For designers, that last sentence is the translation layer. A designer already knows this move from creative direction: clear constraints produce better work than a blank request. The only difference is that the worker now happens to be software.

A loop without success criteria is just a faster way to make someone review the same ambiguity at a higher token cost.

We all want our agents to work for us on a schedule whenever we want, doing work that we don’t want to do. It’s great. What are some of the problems? One, loops can get expensive. So, I just kicked off an automation that happens on a regular basis. It does wide-ranging work. It decides when to spin off sub agents.
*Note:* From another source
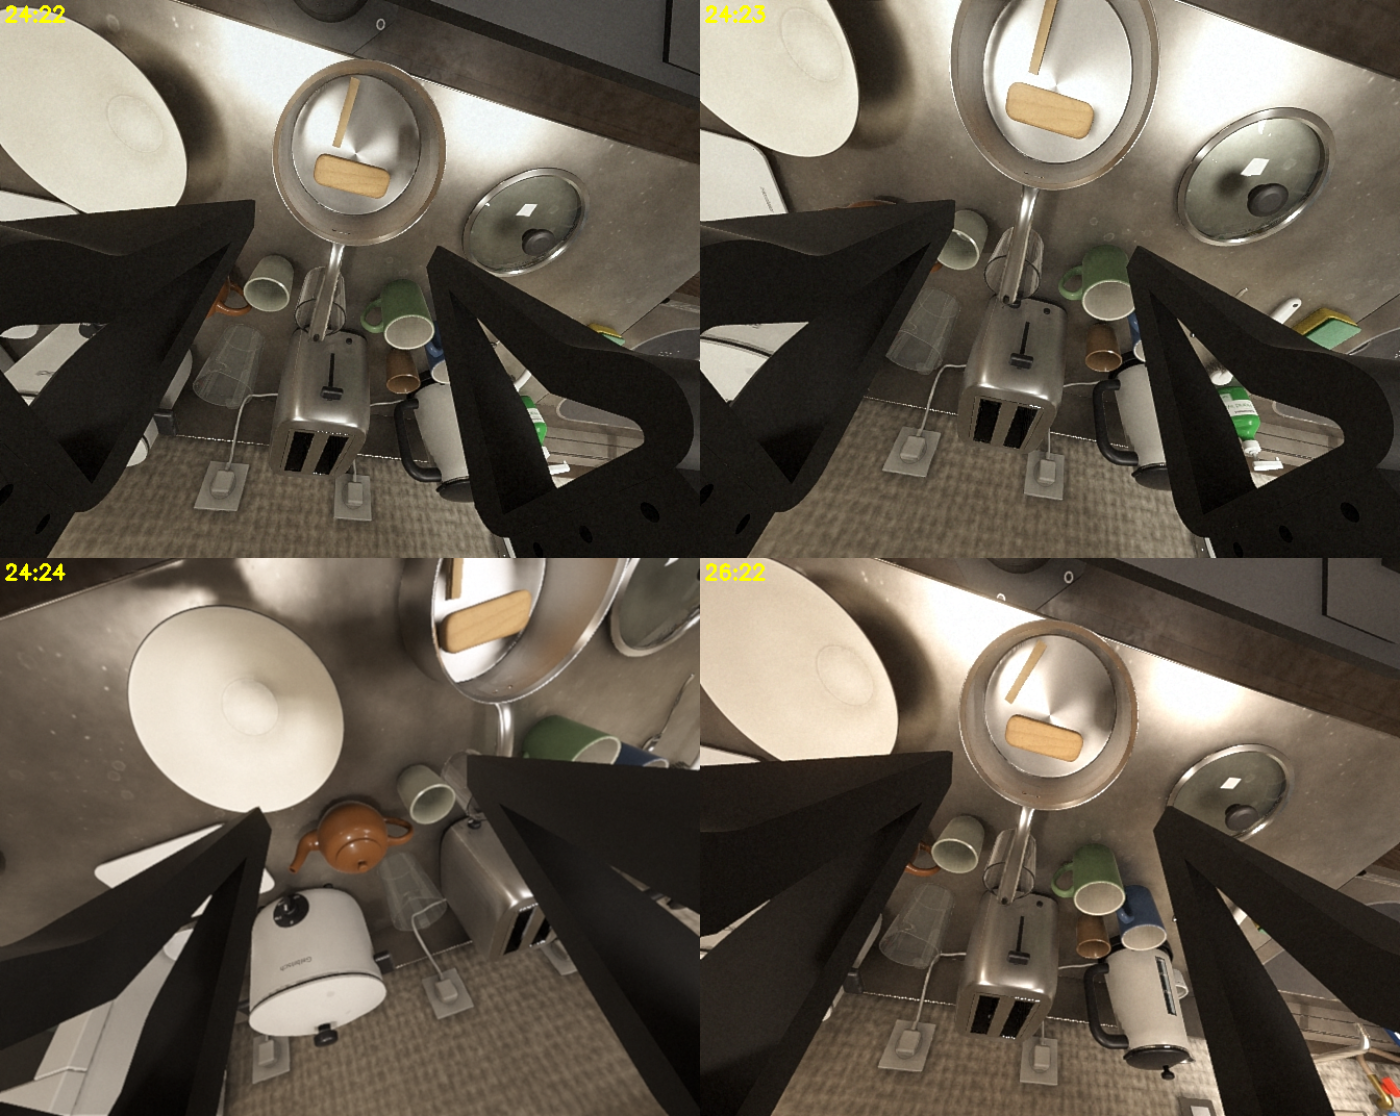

And it does loop-based validation, which means it’s burning tokens until it hits a threshold that it decides is successful. If you do not write that loop well, or your validation criteria is too thin, guess what? Your agent is going to burn tokens. I think we’ve seen this with open claw in particular or some of these agent harnesses is they’re really good at loops. They’re very diligent. They get interesting work done, but man, do they love to burn tokens.

[…] Loop-based prompting is just its own thing. Goal-based prompting in specific is just its own thing because you have to be very precise about evaluation and success criteria. If you are not, you will be very disappointed and use a lot of tokens for not a lot of output.